TRPM2 Functions as a Lysosomal Ca2+-Release Channel in β Cells

TRPM2 is a Ca 2+ -permeable cation channel that is specifically activated by adenosine diphosphoribose (ADPR). Channel activation in the plasma membrane leads to Ca 2+ influx and has been linked to apoptotic mechanisms. The primary agonist, ADPR, is produced both extra- and intracellularly and causes increases in intracellular calcium concentration ([Ca 2+ ] i ), but the mechanisms involved are not understood.
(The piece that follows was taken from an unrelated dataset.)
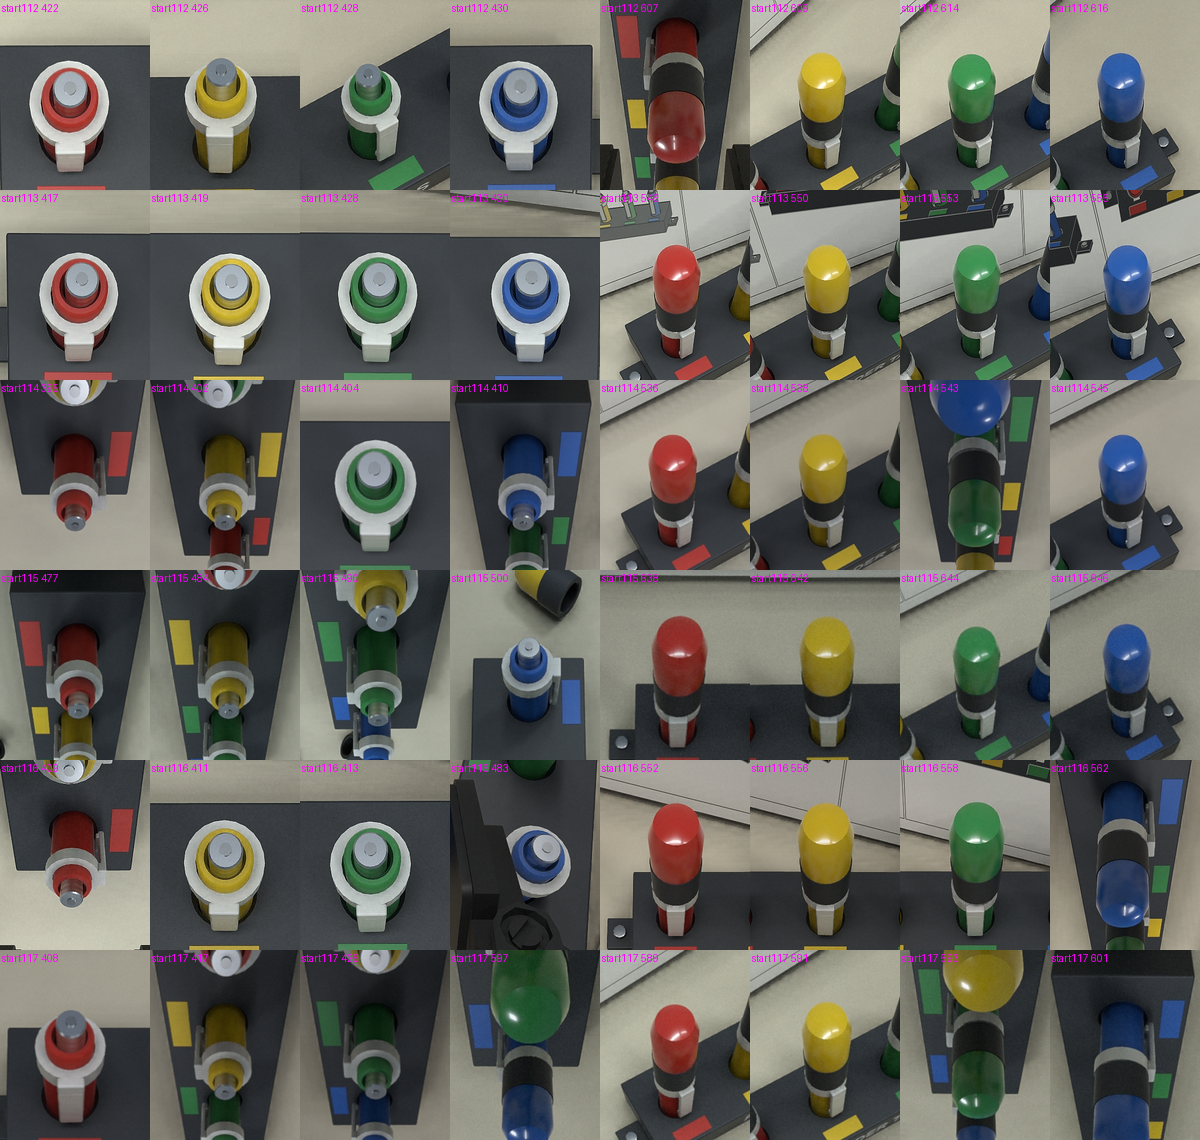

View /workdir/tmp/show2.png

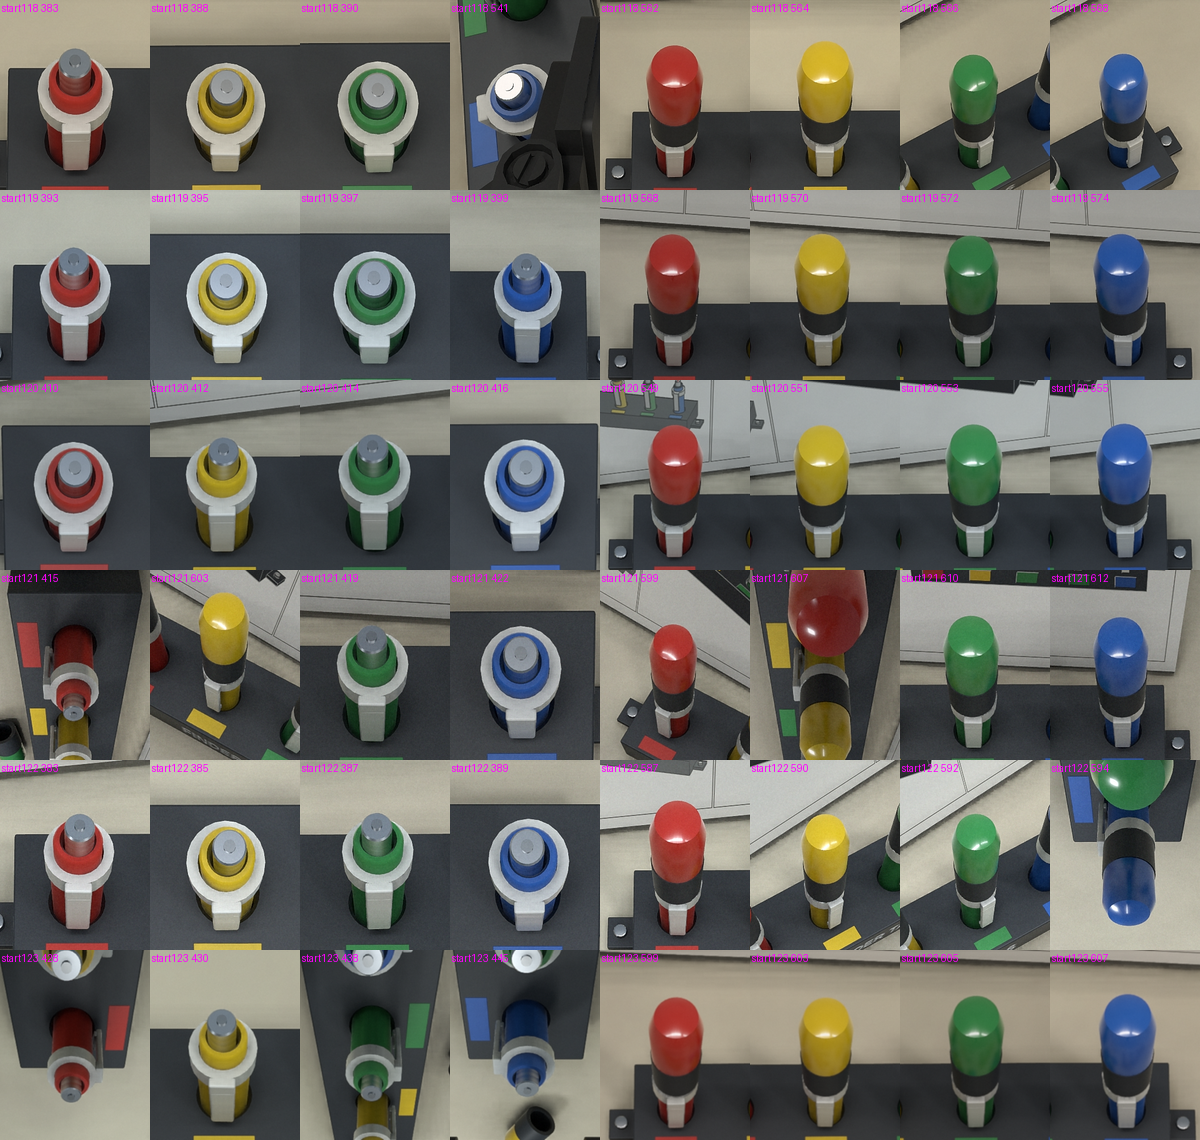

Using short interfering RNA and a knockout mouse, we report that TRPM2, in addition to its role as a plasma membrane channel, also functions as a Ca 2+ -release channel activated by intracellular ADPR in a lysosomal compartment. We show that both functions of TRPM2 are critically linked to hydrogen peroxide–induced β cell death. Additionally, extracellular ADPR production by the ectoenzyme CD38 from its substrates NAD + (nicotinamide adenine dinucleotide) or cADPR causes IP 3 -dependent Ca 2+ release via P2Y and adenosine receptors. Thus, ADPR and TRPM2 represent multimodal signaling elements regulating Ca 2+ mobilization in β cells through membrane depolarization, Ca 2+ influx, and release of Ca 2+ from intracellular stores.